Mattie spoke up. “Her mother said she found Candace’s inhaler on her dresser at home.”
McGinnis looked at Stella. “Another thought . . . she could have choked on something like a piece of hard candy.”
“Shall we look in her mouth?” Stella asked.
“We should,” McGinnis said, carefully removing the thermometer, reading it, and then making a notation on a pad. “But if it’s lodged between her vocal cords, I won’t be able to see it.”
“Let’s have you take a look anyway.”
McGinnis took a scope from his kit, and while Stella helped him open the girl’s jaw as much as possible considering the rigor, he peered inside. “I can’t see anything. If there’s anything there, it’ll stay put for the medical examiner to find.”

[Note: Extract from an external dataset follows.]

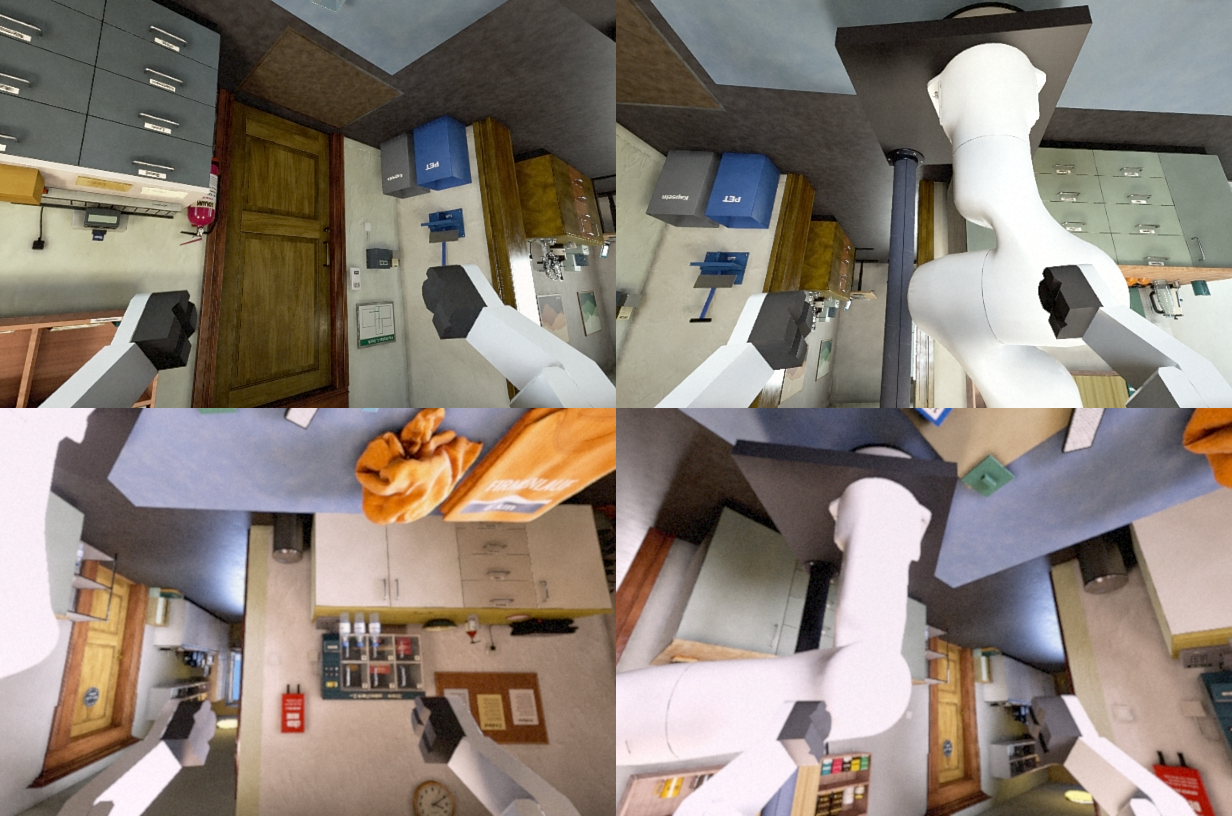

Each time Stella and the doctor moved the girl, they returned her to the position in which she’d been found, arms bent and hands crossed carefully on her chest. Stella gestured toward the corpse. “Do you have an opinion about the posing?” she asked McGinnis.
Pausing to think, the doctor stared at Candace and spoke slowly. “It looks like someone who cared about her put her in that position.”
“I agree. Or someone with remorse,” Stella said.
McGinnis shrugged. “I suppose so.”
“Most kids carry a backpack or something to and from school,” Mattie said. “I haven’t found anything like that up here.”
Stella acknowledged Mattie with a nod. “Let’s turn her slightly, Doc. Doesn’t look like there’s anything under her, but I’d like to take a peek.”